To practice breathing, you first need to choose places with clean air, such as street gardens, Woods, rivers and so on. And if possible, you can often exercise between the green mountains and clear waters in the suburbs. Secondly, rhythmic deep breathing helps to increase vital capacity. Experts recommend "fancy deep breathing method": take a deep breath like smelling flowers, so that after the abdomen bulges outward, the chest expands slightly upward and outward to the maximum. When exhaling, the lips tighten and whistle, and when exhaling slowly, the chest and abdomen are completely tightened.

Practice meditation

Traditional medicine has always advocated quiet health preservation. In leisure, you sit quietly in a chair, put your hands on your thighs, palms down, and close your eyes slightly or not for several minutes.
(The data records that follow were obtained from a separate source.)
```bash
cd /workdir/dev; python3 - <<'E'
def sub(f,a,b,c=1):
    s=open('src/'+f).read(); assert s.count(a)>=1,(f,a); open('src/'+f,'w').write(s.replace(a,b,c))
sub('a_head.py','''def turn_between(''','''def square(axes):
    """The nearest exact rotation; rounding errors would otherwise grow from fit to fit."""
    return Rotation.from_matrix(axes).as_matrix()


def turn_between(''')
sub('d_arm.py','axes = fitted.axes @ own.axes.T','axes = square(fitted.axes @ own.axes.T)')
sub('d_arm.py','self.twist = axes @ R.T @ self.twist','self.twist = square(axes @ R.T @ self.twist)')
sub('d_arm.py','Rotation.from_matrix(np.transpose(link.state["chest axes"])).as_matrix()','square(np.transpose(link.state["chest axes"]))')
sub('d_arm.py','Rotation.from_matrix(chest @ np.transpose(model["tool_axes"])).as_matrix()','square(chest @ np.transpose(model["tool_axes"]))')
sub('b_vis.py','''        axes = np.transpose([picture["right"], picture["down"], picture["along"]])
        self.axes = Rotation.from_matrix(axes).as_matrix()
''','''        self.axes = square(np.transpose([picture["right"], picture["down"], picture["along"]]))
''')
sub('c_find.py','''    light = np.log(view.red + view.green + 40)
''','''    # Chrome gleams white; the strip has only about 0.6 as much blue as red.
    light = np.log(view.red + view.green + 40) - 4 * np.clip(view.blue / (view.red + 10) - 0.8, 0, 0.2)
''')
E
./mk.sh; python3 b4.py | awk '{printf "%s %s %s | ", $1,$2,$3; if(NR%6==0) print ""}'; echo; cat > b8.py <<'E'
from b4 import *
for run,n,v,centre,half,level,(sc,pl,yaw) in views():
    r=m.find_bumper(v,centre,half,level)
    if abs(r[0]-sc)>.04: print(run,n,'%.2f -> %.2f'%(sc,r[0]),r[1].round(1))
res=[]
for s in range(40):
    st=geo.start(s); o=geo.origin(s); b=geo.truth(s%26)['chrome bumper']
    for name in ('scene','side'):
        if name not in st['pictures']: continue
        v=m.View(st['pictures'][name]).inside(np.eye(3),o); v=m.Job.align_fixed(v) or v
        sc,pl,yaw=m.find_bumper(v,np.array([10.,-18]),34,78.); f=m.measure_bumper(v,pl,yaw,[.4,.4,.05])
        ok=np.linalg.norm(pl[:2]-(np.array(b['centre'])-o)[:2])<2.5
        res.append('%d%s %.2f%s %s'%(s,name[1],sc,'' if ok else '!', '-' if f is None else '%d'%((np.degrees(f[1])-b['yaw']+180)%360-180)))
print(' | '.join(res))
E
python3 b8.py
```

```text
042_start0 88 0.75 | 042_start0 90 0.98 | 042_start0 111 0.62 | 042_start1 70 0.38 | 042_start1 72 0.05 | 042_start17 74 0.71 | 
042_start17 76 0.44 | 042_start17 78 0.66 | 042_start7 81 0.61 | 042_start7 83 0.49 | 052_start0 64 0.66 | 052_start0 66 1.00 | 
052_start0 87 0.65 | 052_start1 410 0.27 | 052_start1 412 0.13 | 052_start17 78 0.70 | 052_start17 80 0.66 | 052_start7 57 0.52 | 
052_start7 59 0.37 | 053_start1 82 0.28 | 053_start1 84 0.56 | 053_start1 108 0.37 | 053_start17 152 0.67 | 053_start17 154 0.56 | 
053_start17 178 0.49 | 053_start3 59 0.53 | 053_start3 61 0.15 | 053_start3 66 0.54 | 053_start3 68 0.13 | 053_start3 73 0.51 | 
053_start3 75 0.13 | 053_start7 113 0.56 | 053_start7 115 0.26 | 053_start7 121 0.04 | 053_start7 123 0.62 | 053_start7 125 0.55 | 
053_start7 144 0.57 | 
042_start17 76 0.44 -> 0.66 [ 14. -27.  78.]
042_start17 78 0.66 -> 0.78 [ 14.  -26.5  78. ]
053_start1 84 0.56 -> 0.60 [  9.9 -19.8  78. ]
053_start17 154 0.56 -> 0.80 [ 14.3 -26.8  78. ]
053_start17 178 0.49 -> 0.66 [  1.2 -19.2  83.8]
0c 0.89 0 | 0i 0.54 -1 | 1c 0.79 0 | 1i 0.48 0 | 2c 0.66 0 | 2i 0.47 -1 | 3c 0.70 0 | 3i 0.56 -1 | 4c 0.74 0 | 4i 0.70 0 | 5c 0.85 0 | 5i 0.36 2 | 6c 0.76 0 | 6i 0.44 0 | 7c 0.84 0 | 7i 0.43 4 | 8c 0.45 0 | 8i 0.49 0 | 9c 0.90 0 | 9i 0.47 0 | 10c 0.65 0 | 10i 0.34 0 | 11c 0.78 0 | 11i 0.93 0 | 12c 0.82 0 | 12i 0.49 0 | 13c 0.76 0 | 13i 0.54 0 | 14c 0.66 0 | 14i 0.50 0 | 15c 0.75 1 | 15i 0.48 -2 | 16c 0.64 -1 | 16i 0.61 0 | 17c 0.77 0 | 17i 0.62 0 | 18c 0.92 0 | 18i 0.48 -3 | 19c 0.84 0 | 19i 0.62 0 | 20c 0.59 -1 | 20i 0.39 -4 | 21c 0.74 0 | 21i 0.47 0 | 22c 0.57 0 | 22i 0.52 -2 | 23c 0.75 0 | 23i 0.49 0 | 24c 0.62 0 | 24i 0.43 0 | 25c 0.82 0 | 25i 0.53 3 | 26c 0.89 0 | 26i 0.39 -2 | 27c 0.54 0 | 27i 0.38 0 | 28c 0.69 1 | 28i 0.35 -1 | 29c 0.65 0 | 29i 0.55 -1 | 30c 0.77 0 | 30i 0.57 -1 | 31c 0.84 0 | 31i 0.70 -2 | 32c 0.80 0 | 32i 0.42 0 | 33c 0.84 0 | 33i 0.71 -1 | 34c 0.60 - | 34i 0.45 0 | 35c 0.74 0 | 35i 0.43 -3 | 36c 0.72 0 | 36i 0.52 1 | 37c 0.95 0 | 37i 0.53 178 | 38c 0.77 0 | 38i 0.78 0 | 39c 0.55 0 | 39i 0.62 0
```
If you are calm, don't look elsewhere, ignore others and eliminate interference, you can achieve the purpose of relaxing your mood and unblocking your blood vessels.

Exercise bones

After middle age, people often have backache and backache, and they are prone to fracture if they accidentally fall, which is caused by calcium loss and osteoporosis. In addition to adequate calcium supplementation, healthy bones need proper exercise. Jogging, skipping rope and walking can all have a * * effect on bones and promote the absorption and utilization of calcium.